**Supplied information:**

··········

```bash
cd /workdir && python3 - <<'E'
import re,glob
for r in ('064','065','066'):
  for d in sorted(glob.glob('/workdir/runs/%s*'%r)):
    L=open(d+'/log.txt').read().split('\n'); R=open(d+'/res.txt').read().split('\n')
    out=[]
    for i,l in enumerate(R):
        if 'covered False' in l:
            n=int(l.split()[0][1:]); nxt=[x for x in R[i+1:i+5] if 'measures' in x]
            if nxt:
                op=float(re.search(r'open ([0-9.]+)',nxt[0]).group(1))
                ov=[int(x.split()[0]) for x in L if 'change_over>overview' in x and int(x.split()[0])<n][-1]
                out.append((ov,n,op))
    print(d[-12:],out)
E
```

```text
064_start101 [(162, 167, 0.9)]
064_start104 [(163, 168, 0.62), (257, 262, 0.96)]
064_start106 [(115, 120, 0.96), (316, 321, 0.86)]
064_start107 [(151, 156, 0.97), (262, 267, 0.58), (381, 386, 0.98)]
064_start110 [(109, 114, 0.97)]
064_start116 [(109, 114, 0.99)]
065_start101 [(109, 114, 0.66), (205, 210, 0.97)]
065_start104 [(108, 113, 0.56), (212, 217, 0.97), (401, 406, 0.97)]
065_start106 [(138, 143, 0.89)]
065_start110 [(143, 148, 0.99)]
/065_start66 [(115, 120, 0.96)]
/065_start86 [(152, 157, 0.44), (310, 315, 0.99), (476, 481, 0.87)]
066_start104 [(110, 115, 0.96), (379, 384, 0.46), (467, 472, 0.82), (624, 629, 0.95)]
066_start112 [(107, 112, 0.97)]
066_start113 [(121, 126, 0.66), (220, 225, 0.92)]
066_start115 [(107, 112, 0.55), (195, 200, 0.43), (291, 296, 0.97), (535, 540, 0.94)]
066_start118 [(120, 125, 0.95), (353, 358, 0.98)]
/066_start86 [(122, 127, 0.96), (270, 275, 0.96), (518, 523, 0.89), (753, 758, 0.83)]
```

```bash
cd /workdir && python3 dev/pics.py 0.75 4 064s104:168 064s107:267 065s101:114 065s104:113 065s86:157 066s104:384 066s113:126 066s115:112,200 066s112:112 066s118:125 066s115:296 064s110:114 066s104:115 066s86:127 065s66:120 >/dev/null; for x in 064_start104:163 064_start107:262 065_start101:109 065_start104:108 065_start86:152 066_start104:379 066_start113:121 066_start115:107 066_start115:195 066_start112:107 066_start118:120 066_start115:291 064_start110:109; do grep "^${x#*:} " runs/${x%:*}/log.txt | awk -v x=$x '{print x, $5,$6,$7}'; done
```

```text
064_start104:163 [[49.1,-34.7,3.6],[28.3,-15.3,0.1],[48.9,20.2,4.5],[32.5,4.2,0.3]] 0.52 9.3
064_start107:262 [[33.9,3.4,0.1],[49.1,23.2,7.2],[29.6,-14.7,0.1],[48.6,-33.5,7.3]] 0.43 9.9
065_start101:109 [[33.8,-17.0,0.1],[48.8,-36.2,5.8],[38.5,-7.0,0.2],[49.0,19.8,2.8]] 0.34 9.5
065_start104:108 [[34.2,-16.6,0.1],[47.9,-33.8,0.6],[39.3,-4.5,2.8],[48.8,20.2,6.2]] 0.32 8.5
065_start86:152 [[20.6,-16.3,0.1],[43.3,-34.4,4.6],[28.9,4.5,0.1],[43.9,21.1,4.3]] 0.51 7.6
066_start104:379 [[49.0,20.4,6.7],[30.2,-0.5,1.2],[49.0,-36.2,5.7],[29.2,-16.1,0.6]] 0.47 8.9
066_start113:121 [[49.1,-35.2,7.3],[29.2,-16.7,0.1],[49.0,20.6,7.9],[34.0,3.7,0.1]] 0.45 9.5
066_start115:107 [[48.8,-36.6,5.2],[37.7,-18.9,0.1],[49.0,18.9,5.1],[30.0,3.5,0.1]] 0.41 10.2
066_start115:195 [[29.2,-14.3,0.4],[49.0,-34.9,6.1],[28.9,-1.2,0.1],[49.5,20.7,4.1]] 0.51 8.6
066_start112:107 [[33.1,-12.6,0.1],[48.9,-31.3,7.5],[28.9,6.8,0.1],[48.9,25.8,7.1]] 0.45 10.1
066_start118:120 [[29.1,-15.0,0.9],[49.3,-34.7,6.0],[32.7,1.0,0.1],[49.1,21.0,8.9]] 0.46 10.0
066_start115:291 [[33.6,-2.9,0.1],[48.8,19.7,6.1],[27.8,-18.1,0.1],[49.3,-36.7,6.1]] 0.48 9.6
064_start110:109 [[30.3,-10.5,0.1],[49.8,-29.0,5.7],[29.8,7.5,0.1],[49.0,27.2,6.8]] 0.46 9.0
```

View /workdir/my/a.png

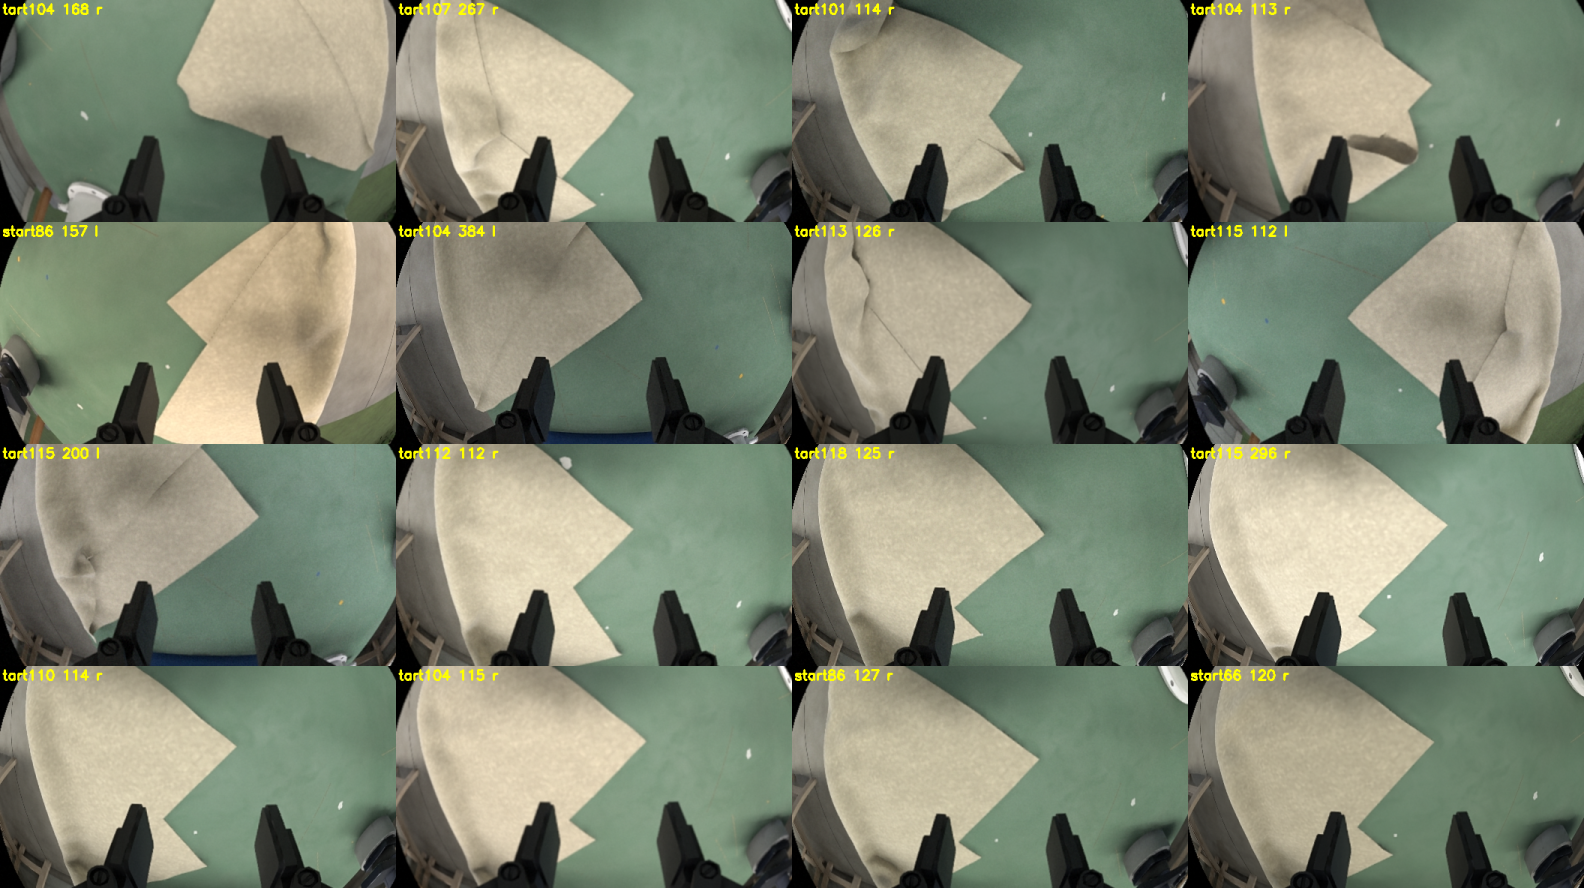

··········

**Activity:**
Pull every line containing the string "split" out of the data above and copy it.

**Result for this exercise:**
    L=open(d+'/log.txt').read().split('\n'); R=open(d+'/res.txt').read().split('\n')
            n=int(l.split()[0][1:]); nxt=[x for x in R[i+1:i+5] if 'measures' in x]
                ov=[int(x.split()[0]) for x in L if 'change_over>overview' in x and int(x.split()[0])<n][-1]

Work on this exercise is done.